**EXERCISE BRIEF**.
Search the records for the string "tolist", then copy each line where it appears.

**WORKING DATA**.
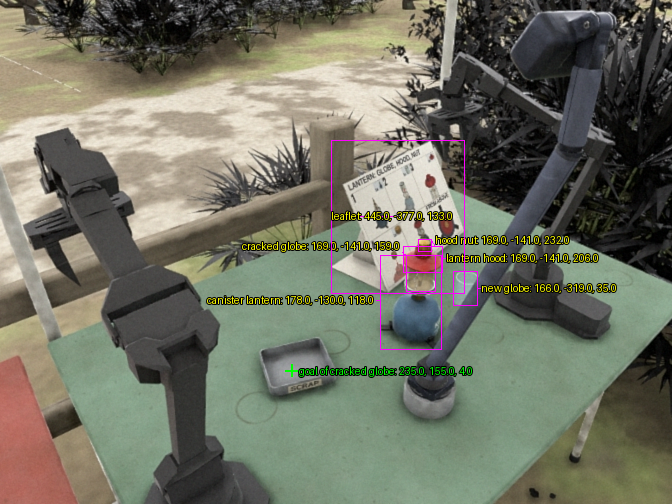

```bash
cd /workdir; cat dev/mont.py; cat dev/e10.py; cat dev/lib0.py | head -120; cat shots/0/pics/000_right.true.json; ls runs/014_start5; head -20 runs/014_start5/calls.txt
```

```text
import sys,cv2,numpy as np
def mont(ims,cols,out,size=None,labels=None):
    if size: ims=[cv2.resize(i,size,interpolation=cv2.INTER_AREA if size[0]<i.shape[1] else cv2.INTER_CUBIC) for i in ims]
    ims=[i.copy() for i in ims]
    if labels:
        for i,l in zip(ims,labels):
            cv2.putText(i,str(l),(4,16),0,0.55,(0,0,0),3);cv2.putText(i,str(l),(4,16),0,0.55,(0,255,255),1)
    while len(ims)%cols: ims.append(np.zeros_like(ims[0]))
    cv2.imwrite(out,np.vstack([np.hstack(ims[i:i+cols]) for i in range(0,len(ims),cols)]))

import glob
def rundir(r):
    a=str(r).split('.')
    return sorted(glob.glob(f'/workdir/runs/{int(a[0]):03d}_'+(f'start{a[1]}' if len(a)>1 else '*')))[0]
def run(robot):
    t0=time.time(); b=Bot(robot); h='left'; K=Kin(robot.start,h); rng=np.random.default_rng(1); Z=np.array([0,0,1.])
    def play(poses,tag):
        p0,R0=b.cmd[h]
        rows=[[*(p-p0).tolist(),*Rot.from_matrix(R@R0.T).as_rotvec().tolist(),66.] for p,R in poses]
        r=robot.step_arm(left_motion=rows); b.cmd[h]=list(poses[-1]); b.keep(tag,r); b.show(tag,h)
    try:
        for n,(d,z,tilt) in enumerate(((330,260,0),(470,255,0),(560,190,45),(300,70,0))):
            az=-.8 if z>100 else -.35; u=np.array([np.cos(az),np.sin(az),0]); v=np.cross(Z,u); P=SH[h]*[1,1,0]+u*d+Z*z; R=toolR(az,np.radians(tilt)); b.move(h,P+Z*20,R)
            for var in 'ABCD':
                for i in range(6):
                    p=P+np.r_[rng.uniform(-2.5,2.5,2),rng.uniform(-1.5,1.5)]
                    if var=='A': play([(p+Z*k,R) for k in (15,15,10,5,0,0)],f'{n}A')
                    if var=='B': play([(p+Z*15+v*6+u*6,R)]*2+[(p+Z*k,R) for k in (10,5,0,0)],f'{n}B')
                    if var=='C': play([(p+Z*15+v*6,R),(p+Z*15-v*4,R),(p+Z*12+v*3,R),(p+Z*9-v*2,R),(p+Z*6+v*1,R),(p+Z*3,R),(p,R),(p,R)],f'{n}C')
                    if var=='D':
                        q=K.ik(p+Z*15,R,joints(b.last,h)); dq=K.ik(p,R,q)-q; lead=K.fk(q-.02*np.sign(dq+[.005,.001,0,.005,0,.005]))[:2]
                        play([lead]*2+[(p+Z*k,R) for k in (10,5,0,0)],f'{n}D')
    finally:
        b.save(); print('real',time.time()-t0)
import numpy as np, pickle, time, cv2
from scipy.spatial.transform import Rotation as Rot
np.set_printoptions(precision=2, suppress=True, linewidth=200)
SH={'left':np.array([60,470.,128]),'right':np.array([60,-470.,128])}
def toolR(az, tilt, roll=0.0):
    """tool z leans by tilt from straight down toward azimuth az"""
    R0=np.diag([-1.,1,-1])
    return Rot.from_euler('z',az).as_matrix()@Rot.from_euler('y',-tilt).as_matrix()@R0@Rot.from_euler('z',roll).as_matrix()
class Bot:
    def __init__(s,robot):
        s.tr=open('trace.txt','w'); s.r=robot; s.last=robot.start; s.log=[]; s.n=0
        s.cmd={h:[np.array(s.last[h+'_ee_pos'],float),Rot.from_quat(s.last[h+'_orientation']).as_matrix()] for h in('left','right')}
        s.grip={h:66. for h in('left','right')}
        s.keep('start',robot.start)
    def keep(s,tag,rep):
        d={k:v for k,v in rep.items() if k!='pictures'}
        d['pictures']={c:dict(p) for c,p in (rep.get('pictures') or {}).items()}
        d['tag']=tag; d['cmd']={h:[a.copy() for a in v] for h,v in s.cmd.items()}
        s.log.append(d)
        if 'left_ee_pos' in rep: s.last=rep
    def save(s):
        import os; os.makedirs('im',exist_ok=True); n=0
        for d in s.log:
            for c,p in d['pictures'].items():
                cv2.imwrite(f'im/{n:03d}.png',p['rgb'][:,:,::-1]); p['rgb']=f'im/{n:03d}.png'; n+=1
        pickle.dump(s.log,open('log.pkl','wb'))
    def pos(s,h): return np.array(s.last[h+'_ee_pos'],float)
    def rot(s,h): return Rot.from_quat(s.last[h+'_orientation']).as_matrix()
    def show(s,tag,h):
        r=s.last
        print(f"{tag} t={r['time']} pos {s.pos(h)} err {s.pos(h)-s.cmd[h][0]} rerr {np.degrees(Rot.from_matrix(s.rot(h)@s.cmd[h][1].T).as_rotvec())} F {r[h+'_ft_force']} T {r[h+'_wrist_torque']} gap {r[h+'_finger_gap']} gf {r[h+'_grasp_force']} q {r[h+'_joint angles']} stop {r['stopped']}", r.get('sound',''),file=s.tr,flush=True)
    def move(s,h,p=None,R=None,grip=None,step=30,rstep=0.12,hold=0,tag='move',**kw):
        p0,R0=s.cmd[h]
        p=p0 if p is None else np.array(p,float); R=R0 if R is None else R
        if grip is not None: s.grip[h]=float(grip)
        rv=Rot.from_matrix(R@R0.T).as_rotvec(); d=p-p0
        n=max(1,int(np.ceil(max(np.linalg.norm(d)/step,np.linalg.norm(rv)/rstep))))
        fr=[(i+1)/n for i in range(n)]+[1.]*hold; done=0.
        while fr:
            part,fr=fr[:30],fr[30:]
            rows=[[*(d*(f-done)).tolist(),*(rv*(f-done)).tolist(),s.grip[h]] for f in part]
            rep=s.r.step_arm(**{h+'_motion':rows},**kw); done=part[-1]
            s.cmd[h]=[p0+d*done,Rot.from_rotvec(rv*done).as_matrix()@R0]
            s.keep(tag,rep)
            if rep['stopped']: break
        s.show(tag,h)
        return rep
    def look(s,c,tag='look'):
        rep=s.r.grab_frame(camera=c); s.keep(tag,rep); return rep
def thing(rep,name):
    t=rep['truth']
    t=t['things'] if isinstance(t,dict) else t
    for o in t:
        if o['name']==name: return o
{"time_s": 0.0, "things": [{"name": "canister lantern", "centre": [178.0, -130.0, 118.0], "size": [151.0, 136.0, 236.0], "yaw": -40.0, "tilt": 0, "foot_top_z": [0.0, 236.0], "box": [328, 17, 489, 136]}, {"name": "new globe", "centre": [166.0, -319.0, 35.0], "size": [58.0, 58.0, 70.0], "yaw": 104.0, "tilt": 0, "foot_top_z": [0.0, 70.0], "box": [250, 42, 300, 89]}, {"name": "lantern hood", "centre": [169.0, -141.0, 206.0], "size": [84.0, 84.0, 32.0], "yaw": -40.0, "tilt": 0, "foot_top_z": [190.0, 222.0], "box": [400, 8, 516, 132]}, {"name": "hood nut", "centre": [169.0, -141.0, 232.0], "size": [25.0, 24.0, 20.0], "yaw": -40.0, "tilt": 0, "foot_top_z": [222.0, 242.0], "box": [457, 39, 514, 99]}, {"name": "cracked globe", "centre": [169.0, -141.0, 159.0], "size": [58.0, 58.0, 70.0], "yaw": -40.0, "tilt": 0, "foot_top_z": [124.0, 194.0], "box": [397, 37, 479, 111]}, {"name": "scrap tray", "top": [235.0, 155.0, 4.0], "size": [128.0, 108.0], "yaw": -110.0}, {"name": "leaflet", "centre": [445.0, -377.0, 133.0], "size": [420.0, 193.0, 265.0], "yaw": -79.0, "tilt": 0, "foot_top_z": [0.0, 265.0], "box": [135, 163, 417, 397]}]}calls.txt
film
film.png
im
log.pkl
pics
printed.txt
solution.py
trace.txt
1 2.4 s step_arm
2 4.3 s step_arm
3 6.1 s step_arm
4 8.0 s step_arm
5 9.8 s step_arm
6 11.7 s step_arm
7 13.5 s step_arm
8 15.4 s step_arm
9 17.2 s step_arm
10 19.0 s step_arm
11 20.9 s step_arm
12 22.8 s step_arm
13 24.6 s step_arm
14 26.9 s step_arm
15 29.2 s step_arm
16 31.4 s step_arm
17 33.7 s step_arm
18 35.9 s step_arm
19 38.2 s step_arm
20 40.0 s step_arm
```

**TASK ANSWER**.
        rows=[[*(p-p0).tolist(),*Rot.from_matrix(R@R0.T).as_rotvec().tolist(),66.] for p,R in poses]
            rows=[[*(d*(f-done)).tolist(),*(rv*(f-done)).tolist(),s.grip[h]] for f in part]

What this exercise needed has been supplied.